Nyaxia laughed, low and silken. “I wondered when this might happen. Your wish is granted, Raihn Ashraj, Turned Heir of the Rishan king.”

What?

My eyes went wide. I took several steps back, towards the stands. Some spectators were laughing, soaking up the drama of it all. But others, mostly Hiaj, had started to uneasily back out through the crowd.

Nyaxia cupped her hands before her.

“Congratulations on your victory.”

Raihn looked only at me, dismayed apology over his face, as Nyaxia’s hands opened over his chest, her lips pressing to his forehead.

The burst of power rearranged the world.

Everything went white, then black. But the real force of the shift was deeper than that. At any given moment, one could feel Vincent’s power innately—the kind of power kissed by the Goddess herself. Now, two polar extremes yanked in opposite directions.

I lifted my hand to shield my eyes. When the light faded, Raihn was standing before Vincent’s box. His wings burst forth—a million colors, black as night, with one notable exception:

Red, painted at their tips.

I let out a strangled noise.

Because Raihn’s armor had been so badly damaged that when his wings flung out, most of the leather had ripped away, revealing the landscape of scars over his back. The scars from Vincent’s torture, yes. But also the older one, the one that started at his upper back and ran down his spine.

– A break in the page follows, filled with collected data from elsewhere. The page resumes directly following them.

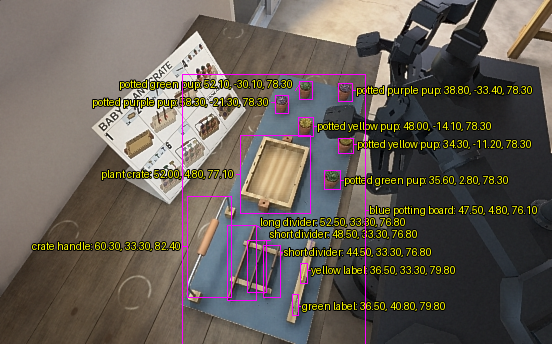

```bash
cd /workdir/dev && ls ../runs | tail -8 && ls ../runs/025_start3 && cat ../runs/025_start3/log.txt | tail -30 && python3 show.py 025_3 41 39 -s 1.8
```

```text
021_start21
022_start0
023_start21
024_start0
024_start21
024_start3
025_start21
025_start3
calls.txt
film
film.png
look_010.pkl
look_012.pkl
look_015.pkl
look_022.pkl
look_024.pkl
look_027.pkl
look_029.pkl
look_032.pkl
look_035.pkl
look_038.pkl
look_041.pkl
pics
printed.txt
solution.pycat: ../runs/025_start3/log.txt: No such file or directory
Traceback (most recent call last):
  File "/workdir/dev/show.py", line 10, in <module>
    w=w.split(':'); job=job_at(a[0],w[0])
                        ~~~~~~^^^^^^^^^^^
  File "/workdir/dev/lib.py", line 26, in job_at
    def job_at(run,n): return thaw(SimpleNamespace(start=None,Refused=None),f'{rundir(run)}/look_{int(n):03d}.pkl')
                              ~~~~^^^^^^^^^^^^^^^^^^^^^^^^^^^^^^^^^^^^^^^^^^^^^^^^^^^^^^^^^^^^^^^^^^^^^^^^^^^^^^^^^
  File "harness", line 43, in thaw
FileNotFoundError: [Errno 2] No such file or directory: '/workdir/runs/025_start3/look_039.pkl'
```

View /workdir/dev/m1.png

Now light burned through that scar tissue, streaks of red piercing the mottled flesh. It formed a design—five phases of the moon over the top of his shoulders, and a spear of smoke down the center of his back.

A mark.

An Heir Mark.

It bloomed to life as if awakened by a sudden burst of power. Even if its owner had once, long ago, tried to burn it off his skin.

Fuck. Fuck. What had I done? Goddess, what had I done?